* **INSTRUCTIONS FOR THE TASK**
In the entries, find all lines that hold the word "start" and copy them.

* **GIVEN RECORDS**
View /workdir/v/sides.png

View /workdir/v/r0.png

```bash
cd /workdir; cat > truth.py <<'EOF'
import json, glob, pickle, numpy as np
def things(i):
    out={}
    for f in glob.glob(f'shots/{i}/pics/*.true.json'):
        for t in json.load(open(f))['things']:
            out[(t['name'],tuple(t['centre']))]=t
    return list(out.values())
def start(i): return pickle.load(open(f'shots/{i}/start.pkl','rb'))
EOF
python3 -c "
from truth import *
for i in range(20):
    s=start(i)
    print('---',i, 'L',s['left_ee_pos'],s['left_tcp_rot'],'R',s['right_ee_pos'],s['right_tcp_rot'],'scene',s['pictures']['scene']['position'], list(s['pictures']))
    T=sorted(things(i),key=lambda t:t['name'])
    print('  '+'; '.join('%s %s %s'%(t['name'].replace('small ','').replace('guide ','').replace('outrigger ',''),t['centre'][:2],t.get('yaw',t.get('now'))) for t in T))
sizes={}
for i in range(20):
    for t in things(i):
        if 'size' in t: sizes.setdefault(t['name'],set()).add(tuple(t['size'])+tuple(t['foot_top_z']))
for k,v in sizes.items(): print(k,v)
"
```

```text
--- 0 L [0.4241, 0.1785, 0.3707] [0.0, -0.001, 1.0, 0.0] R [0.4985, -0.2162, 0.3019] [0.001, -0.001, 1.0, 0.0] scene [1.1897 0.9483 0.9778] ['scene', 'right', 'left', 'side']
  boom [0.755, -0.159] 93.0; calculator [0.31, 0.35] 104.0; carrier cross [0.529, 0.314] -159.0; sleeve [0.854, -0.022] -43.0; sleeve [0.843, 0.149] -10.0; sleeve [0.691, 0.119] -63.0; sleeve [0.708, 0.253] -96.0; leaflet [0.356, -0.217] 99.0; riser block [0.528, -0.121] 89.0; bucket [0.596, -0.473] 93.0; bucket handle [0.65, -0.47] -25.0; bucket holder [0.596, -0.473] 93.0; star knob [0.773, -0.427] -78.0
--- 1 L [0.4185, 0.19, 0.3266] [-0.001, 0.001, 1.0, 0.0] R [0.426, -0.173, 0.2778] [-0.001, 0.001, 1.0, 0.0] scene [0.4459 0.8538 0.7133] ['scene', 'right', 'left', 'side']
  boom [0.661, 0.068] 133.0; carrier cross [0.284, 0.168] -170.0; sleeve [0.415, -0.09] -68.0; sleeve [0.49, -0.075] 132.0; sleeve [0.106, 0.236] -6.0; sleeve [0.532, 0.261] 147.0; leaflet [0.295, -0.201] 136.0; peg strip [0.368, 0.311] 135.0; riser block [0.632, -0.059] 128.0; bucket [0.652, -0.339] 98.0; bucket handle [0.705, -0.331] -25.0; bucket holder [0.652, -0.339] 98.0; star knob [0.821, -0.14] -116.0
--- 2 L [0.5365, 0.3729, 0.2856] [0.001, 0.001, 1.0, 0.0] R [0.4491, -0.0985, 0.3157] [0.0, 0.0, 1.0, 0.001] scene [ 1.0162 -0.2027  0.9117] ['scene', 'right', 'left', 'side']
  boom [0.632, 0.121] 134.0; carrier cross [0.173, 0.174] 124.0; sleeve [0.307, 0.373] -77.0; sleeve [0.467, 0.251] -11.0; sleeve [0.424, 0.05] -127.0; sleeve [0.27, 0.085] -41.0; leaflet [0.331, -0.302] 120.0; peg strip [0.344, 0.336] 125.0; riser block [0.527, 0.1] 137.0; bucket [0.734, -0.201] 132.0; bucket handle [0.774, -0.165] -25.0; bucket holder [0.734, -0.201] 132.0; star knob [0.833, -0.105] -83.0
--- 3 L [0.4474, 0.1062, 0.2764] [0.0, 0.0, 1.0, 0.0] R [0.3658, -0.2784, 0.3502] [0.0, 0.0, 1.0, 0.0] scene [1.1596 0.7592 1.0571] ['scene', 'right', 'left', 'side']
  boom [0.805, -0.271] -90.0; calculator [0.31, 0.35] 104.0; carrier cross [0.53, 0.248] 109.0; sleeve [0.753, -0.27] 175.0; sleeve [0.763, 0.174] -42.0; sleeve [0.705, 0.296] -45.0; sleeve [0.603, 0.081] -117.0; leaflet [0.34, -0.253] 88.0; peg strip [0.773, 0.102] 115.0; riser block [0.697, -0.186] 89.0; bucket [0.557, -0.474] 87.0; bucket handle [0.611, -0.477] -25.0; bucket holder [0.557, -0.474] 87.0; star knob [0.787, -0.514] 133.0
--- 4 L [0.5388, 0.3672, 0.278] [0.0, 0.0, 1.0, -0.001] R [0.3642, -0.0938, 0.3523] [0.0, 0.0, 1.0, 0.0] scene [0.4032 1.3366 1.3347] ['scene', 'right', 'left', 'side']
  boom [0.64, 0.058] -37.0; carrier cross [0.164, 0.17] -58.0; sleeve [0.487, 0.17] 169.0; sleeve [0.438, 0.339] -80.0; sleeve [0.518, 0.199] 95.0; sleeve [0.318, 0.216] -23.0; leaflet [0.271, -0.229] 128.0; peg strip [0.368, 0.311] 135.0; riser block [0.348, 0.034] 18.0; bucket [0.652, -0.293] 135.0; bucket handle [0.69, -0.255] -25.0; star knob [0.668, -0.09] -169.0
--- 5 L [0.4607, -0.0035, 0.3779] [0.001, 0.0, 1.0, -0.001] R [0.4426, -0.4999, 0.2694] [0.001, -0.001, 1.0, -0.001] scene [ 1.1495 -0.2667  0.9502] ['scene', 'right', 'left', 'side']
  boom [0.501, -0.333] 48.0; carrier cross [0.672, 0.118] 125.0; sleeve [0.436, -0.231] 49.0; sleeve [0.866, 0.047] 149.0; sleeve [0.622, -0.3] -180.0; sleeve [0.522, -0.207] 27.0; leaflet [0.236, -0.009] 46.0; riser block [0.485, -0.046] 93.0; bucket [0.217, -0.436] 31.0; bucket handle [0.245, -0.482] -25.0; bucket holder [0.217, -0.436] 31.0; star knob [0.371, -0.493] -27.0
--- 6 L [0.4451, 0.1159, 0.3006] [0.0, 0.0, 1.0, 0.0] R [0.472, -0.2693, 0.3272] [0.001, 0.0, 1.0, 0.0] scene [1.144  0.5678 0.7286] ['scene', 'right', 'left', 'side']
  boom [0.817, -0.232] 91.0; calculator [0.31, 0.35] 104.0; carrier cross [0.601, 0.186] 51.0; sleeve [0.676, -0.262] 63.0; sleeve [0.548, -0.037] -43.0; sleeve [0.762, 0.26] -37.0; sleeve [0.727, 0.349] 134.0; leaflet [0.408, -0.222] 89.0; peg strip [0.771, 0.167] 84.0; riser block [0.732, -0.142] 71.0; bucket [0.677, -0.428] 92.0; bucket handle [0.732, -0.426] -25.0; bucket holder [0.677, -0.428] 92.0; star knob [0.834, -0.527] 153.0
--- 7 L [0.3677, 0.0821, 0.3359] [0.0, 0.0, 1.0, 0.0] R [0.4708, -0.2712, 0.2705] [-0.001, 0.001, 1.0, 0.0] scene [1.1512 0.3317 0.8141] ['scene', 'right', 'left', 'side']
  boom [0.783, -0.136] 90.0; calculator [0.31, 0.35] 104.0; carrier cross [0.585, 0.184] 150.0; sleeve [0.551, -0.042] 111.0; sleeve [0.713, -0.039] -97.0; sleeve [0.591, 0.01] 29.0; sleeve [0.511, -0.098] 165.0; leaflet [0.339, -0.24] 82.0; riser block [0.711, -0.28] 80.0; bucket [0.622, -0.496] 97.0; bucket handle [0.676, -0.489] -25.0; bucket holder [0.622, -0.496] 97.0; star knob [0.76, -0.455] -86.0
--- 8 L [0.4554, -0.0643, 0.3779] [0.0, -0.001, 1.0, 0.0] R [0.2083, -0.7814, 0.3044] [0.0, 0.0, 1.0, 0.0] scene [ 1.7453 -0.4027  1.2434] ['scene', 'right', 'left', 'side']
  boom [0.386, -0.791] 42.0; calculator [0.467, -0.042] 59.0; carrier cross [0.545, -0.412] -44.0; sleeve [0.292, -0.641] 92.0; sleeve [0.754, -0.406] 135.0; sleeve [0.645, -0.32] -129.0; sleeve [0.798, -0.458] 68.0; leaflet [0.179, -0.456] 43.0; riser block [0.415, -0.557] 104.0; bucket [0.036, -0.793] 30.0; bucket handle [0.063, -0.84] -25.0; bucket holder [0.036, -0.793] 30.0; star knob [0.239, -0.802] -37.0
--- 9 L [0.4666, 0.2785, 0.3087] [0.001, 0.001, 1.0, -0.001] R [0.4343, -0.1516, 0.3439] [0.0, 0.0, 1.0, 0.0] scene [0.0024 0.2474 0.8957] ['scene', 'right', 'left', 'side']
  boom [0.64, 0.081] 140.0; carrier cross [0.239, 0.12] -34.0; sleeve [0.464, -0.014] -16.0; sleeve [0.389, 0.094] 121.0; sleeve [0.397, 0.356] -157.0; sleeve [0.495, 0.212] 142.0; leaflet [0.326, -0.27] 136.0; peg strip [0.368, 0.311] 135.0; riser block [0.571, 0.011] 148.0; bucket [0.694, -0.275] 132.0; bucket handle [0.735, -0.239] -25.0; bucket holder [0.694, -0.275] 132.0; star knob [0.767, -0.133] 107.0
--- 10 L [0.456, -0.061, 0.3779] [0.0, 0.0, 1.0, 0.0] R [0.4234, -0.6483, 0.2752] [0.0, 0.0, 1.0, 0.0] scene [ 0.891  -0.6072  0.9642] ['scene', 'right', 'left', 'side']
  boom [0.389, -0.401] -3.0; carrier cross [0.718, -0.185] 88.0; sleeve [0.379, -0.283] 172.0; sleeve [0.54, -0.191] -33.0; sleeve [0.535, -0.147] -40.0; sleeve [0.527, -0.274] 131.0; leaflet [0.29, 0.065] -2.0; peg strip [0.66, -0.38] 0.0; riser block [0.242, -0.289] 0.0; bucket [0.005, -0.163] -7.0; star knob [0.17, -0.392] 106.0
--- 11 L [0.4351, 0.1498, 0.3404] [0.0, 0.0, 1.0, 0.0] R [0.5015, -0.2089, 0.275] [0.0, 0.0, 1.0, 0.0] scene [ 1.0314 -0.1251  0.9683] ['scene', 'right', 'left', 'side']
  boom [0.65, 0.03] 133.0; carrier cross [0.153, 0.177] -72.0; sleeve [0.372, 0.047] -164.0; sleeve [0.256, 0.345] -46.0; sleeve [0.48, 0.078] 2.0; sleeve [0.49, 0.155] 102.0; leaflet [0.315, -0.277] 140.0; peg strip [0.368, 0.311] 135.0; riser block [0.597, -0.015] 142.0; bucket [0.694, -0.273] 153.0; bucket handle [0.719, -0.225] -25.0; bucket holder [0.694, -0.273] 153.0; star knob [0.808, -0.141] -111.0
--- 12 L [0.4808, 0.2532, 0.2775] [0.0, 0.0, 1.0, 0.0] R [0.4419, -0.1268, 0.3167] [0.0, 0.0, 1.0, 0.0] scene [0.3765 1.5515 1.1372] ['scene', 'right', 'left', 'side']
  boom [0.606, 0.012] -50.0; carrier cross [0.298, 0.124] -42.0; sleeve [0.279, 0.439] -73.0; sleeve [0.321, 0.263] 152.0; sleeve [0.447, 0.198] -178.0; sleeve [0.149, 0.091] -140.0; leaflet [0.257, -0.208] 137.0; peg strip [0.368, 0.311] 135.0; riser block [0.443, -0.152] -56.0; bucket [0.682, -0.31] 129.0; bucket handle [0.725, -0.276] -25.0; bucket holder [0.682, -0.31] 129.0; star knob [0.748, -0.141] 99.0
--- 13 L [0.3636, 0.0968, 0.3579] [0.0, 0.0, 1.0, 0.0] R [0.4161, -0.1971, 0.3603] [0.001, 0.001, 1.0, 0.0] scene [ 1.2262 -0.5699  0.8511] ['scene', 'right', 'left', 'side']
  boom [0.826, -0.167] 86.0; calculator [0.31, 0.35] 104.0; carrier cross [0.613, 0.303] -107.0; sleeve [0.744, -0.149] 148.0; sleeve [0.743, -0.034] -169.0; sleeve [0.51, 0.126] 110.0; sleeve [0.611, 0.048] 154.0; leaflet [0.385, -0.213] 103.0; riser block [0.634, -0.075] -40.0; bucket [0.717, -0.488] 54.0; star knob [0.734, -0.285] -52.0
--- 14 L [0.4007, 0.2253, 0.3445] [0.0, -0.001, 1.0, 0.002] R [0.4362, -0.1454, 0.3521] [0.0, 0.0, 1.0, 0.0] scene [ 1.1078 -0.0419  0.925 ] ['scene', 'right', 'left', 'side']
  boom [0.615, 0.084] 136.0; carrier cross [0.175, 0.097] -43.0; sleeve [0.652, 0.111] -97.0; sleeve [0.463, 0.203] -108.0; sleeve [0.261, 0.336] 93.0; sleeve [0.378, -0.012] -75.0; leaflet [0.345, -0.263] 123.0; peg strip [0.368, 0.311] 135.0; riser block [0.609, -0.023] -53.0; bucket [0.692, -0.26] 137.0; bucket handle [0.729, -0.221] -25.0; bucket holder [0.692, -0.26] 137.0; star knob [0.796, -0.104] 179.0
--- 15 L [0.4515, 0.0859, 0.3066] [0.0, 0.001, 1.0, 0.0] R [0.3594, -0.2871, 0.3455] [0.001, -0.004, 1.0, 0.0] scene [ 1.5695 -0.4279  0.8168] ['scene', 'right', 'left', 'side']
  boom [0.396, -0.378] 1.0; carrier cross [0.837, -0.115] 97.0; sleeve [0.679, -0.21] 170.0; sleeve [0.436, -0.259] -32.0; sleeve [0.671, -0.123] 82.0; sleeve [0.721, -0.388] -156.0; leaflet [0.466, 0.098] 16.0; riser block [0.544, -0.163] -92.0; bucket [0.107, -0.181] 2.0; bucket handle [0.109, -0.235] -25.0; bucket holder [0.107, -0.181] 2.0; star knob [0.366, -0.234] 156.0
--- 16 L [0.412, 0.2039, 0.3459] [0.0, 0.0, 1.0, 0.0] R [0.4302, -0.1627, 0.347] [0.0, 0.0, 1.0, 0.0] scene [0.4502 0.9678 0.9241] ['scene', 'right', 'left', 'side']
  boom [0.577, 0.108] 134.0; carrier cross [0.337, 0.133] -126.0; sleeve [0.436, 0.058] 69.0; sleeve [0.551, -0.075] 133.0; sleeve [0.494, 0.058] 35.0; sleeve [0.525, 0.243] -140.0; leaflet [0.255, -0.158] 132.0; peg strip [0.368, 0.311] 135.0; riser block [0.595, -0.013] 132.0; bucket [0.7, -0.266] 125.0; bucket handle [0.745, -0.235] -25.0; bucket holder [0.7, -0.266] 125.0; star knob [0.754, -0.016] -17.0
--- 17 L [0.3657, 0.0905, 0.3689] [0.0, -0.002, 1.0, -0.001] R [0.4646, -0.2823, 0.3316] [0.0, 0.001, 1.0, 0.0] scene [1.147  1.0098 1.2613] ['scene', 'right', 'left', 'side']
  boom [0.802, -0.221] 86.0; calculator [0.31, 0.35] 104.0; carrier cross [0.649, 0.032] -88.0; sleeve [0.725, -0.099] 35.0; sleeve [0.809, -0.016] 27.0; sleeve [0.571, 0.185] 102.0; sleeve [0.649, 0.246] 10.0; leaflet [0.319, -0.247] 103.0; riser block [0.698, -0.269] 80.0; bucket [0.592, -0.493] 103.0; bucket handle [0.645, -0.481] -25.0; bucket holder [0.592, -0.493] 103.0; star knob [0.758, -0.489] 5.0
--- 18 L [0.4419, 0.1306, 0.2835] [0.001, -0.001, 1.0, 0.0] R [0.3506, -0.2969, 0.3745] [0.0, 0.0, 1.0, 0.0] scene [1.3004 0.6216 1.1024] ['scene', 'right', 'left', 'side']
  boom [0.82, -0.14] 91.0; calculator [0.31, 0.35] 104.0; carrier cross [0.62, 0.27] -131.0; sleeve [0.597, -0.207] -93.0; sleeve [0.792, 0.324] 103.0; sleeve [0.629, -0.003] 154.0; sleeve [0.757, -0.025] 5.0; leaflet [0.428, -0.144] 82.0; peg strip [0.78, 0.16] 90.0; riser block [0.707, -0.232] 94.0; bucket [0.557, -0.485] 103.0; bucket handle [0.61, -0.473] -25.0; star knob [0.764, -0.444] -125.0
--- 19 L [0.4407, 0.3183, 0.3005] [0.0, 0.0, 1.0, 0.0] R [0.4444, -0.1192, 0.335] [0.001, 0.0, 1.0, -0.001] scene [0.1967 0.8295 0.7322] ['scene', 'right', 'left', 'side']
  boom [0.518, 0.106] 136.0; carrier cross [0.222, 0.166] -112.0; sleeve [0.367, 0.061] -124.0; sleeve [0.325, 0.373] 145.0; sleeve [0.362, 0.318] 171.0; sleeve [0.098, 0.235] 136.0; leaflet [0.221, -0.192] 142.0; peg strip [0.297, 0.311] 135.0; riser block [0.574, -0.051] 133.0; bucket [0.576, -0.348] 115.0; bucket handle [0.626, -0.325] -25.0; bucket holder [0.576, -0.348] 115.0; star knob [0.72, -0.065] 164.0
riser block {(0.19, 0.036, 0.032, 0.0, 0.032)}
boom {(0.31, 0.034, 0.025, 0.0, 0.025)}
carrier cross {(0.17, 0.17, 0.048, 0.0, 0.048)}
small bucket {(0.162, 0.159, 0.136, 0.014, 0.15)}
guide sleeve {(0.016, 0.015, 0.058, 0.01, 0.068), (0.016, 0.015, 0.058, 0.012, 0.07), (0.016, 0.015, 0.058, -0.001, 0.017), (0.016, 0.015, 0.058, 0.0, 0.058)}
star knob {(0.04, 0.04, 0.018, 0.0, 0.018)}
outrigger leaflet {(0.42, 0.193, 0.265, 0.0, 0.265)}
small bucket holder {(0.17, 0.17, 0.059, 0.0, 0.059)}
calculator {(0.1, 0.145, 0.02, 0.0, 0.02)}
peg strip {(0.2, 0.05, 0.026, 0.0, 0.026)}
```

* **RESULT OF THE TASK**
def start(i): return pickle.load(open(f'shots/{i}/start.pkl','rb'))
    s=start(i)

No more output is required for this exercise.